Товарищ Маяковский, писали б ямбом, двугривенный на строчку прибавил вам бы. — Расскажет несколько средневековых легенд, объяснение часа на четыре затянет, и ко всему присказывает унылый интеллигент: — Вас не понимают рабочие и крестьяне. — Сникает автор от сознания вины. А этот самый критик влиятельный крестьянина видел только26 апреля 1930 года (со дня гибели Маяковского не прошло и двух недель) И. В. Сталин получил адресованное ему и В. М. Молотову обращение руководителей РАПП, в котором ими заявлялся решительный протест против настойчивого стремления представить В. В. Маяковского «идеальным типом пролетарского писателя, образцом революционного борца и т. д.». Маяковский, по мнению «рапповцев», пролетарским поэтом никогда не был — следовательно, такой великой чести не заслужил.
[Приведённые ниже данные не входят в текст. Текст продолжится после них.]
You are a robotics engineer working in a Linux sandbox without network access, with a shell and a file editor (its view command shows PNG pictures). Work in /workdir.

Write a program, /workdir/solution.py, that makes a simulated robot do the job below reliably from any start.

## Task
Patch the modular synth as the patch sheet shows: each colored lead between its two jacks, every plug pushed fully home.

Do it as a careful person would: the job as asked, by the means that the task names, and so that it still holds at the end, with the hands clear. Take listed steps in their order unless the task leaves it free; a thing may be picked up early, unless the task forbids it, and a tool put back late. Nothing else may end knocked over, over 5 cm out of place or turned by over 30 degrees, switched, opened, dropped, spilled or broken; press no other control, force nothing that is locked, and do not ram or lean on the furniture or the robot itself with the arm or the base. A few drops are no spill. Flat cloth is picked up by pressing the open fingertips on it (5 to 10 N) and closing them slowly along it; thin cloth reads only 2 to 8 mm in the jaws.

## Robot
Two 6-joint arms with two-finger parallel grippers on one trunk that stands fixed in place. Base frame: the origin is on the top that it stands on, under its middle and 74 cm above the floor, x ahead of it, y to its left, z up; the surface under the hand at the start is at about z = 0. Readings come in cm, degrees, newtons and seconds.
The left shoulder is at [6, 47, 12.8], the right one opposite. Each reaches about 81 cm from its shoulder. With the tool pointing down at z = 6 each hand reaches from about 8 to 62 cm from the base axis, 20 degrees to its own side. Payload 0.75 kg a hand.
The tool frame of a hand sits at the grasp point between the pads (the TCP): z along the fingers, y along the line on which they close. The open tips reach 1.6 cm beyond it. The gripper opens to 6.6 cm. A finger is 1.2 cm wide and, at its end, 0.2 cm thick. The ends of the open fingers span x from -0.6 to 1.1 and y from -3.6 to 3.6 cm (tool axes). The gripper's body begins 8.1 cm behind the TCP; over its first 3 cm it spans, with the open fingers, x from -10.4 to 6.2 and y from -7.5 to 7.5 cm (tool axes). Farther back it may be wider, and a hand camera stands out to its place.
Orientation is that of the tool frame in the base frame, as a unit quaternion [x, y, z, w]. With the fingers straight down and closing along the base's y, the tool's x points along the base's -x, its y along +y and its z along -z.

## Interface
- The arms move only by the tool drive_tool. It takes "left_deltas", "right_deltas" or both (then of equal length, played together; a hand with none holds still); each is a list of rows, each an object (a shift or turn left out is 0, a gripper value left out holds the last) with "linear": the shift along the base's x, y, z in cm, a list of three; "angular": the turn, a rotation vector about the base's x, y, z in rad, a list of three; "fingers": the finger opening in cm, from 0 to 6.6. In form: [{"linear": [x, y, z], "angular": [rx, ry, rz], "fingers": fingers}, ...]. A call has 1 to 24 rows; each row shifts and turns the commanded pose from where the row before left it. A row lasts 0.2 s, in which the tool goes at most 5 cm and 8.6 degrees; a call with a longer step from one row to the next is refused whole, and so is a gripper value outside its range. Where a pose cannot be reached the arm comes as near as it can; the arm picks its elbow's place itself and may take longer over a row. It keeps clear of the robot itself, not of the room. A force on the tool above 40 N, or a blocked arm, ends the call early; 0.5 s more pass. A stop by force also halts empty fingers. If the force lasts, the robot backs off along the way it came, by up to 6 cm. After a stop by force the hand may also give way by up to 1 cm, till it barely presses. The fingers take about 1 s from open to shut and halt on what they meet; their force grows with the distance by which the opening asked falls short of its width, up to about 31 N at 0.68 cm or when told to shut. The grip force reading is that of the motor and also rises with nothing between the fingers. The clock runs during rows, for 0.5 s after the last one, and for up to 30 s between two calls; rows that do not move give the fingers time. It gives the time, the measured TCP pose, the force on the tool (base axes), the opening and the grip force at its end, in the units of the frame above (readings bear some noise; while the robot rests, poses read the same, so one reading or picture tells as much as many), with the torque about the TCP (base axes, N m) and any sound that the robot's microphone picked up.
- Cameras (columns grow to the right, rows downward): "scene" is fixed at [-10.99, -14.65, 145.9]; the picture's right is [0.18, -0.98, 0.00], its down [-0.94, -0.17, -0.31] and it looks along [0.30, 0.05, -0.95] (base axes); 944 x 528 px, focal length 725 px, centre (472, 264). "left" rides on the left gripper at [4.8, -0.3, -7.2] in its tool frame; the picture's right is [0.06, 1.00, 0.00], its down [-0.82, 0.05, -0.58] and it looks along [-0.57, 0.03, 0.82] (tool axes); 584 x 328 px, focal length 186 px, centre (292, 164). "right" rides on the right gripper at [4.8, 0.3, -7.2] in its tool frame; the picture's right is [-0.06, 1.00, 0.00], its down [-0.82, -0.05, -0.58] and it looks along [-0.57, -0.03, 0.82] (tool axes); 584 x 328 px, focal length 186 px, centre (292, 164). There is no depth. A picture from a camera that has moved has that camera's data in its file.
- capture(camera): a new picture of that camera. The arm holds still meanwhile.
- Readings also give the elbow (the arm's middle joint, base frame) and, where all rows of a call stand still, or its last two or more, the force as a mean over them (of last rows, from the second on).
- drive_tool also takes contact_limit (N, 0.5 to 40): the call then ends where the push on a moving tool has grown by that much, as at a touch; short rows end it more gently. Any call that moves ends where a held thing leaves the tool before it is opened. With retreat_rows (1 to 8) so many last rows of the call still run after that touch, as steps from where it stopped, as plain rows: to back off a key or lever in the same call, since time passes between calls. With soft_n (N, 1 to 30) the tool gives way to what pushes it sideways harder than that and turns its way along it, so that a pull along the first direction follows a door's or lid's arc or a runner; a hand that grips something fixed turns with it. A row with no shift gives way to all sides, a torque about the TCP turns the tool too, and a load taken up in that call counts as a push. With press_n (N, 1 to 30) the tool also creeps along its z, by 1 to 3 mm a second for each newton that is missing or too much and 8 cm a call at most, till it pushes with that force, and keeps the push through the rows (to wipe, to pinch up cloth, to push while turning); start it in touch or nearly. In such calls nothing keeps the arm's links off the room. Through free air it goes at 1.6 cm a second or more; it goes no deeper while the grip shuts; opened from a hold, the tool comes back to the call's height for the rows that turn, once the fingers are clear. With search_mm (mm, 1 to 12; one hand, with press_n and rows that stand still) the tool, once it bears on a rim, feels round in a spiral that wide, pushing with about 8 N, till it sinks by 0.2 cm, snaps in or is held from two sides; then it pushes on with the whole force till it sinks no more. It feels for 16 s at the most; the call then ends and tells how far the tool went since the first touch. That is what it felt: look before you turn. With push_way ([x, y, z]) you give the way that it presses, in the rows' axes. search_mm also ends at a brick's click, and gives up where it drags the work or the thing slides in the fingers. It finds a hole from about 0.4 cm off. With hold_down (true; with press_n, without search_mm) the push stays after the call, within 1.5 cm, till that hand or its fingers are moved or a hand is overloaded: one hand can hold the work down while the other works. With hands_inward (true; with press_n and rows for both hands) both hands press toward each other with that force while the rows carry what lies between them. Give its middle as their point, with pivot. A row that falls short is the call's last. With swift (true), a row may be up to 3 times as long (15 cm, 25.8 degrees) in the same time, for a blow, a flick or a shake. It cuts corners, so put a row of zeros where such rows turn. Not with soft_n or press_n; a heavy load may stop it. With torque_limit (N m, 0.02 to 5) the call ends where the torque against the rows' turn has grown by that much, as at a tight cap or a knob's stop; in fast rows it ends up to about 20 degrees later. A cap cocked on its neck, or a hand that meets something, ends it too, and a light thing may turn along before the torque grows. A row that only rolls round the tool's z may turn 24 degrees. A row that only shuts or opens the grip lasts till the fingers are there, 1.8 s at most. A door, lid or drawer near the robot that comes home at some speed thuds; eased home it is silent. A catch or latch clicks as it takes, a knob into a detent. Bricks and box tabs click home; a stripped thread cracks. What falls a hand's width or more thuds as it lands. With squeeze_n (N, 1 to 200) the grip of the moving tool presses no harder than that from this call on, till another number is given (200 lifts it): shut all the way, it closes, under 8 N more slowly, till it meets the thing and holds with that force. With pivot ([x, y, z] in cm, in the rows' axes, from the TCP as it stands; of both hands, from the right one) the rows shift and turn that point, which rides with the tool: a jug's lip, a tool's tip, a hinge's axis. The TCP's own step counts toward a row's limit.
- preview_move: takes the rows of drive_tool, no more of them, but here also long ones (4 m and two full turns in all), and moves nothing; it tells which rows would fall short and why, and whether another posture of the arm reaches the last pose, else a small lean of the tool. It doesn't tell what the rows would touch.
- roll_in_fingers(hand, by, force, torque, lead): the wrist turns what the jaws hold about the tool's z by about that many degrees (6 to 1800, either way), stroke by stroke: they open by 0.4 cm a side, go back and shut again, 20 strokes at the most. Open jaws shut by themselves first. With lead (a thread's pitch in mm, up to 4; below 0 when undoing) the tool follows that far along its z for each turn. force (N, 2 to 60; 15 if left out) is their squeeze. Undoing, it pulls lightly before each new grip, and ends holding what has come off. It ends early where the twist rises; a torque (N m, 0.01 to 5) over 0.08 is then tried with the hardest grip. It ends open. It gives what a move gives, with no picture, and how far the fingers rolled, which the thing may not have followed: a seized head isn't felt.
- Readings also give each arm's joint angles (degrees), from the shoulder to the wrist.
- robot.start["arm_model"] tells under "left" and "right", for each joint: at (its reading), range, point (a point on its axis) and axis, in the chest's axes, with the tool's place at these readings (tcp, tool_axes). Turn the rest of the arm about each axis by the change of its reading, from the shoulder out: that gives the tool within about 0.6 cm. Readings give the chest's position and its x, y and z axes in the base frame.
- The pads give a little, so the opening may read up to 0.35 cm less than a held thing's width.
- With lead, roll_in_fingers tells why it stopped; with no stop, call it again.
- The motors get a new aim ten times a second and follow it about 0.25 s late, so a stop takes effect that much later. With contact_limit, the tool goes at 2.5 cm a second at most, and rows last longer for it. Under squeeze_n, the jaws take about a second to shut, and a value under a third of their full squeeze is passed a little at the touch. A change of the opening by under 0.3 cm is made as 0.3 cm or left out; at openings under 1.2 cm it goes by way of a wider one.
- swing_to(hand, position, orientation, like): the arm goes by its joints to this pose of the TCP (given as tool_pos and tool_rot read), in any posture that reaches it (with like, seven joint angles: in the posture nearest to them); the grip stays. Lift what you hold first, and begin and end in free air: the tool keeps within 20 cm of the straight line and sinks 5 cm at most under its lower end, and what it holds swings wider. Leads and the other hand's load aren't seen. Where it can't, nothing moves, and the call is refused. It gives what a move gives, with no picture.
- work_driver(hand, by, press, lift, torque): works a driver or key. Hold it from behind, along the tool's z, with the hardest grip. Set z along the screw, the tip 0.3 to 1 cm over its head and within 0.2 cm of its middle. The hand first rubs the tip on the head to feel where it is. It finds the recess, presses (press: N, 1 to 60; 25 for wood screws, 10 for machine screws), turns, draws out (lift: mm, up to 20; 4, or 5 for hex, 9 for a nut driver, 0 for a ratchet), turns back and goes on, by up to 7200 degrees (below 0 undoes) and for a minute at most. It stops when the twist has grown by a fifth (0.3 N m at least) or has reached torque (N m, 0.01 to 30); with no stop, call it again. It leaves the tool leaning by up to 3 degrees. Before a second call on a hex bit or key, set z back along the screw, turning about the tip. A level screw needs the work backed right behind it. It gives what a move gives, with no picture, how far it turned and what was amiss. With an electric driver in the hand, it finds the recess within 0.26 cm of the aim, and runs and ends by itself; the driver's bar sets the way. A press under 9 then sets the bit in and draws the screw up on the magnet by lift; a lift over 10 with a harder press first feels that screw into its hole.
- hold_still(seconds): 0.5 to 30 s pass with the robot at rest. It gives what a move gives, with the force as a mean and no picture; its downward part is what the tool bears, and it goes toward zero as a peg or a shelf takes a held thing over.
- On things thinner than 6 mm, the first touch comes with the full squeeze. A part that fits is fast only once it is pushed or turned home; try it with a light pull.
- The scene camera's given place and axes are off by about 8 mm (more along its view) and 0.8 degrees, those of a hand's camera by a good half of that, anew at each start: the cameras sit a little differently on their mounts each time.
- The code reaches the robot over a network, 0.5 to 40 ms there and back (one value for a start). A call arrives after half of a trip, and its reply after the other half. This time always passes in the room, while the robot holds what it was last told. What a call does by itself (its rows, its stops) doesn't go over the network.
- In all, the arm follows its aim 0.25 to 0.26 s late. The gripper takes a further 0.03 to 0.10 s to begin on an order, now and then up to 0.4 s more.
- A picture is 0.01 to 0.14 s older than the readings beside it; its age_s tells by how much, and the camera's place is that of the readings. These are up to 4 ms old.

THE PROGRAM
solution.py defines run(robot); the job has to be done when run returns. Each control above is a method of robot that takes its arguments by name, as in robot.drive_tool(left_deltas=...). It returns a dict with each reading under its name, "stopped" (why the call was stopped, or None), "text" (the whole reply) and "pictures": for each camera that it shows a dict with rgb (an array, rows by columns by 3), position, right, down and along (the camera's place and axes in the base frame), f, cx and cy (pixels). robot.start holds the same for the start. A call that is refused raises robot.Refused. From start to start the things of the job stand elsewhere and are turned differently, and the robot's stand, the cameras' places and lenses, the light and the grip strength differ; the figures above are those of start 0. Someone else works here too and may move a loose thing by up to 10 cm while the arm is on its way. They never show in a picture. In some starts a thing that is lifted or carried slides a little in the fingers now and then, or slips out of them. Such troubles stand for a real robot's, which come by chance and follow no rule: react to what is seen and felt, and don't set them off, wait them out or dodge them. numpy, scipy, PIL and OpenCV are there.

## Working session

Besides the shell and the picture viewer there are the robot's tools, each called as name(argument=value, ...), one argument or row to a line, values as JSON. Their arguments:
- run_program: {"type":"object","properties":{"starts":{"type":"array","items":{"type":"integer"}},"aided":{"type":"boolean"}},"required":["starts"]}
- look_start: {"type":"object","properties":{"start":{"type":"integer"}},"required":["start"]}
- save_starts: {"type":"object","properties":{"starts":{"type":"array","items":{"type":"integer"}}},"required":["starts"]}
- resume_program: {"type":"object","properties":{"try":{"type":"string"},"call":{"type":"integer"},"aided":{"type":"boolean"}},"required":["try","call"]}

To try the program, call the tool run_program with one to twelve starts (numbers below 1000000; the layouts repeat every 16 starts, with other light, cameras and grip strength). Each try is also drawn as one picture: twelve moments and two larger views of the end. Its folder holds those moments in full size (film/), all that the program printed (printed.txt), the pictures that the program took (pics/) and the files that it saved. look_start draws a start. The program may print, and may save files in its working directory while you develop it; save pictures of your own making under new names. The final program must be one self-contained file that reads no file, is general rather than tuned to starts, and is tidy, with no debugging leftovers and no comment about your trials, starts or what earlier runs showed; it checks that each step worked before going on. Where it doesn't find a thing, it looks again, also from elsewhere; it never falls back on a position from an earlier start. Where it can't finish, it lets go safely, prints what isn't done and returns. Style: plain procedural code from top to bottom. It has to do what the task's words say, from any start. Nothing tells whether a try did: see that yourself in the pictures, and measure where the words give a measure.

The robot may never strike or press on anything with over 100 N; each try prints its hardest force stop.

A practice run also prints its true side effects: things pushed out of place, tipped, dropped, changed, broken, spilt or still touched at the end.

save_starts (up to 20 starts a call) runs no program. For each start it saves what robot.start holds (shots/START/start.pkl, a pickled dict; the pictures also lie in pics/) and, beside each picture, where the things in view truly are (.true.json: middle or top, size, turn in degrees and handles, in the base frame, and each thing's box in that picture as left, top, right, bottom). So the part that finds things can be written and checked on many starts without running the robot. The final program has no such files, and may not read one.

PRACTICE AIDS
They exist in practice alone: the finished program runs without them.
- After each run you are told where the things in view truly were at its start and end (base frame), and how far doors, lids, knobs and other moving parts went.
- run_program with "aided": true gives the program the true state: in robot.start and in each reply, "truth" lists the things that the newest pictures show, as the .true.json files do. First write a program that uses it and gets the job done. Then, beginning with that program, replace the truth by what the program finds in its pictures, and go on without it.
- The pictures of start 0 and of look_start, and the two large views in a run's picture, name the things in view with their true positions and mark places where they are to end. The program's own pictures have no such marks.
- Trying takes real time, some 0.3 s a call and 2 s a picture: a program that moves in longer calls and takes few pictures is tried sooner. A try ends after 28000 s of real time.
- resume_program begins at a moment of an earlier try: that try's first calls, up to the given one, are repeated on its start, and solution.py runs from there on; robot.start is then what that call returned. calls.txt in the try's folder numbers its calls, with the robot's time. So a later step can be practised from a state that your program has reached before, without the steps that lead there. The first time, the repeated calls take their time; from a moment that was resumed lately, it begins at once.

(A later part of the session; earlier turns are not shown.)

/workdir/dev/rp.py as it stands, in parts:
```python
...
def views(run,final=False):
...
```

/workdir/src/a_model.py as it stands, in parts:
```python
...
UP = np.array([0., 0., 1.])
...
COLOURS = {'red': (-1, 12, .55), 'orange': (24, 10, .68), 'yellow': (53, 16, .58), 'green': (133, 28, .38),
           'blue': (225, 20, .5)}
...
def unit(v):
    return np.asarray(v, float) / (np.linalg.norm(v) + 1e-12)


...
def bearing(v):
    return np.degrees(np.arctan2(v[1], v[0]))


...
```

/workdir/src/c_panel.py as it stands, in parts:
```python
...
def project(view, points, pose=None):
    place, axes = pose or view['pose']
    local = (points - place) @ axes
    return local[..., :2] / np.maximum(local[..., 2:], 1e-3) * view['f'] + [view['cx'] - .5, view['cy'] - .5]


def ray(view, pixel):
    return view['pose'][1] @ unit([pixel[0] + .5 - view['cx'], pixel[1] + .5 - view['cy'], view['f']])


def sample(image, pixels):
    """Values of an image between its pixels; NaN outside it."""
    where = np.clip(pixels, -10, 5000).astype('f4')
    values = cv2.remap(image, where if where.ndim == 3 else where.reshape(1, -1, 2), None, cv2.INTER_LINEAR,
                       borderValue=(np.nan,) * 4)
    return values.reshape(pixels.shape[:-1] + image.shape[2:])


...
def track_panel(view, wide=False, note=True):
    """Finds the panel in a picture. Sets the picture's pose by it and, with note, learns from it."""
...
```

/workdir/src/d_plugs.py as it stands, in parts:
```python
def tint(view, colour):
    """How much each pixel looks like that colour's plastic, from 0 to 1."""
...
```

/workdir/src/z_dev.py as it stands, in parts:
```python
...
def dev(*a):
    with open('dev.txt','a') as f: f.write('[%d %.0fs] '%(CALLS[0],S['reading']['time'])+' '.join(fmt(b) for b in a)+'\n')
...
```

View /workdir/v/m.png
Основные претензии к Владимиру Маяковскому были высказаны в написанном Леопольдом Авербахом «Воззвании РАПП», появившемся в печати на следующий день после сообщения о его трагической гибели:
«Застрелился В. Маяковский, оставив огромной массе своих читателей, своим друзьям, товарищам по борьбе и работе признание в том, что он, Владимир Маяковский, революционный поэт, кончает жизнь самоубийством, так как его „любовная лодка разбилась“… Воевавший в своём творчестве против всяких жалких „любовишек“ и семейных, камерных драм, отдавший оружие своего художественного слова борьбе за новую жизнь, в которой не будет места маленьким, личным чувствам, он сам оказался жертвой цепкой силы старого мира. У этого огромного поэта, призывавшего миллионы трудящихся к революционной переделке жизни, не хватило сил для переделки своего собственного узколичного семейно-бытового уголка… Нет сомнения в том, что, если бы поэт остался жить, он смог бы преодолеть те изъяны в его творчестве, которые были результатом неполного усвоения мировоззрения пролетариата. И вот Маяковский прервал свой общественный и поэтический рост выстрелом из револьвера. Смерть Маяковского говорит ещё раз всем художникам, по-настоящему желающим идти рука об руку с великим классом, осуществляющим социализм, о том, как сложна борьба со старым миром, с его индивидуализмом, с его отвратительной цепкостью».
Письмо попадает в ЦК, резолюцию на него накладывает В. М. Молотов: «Предлагаю поручить кому-нибудь из авторов записки дать статью по затронутому ими вопросу в „Правде“». (Из архива «Правды». После рокового выстрела. «Правда», 22 июля 1988 года.) Указание оперативно выполнено, 9 мая 1930 года газета «Правда» опубликовала статью «Памяти Маяковского» за подписями Л. Авербаха, В. Сутырина и Ф. Панферова [171] .
Отношение литературных начальников к поэту явно не восторженное.
171
Леонида Авербаха, как члена семьи врага народа Генриха Ягоды (нарком был женат на его сестре), расстреляют в 1937 году. Владимир Сутырин сменит амплуа писателя на должность начальника трудового лагеря на Кольском полуострове, станет комбригом. Фёдор Панферов будет знаменит своими книгами о войне, получит две Сталинские премии и три ордена Трудового Красного Знамени.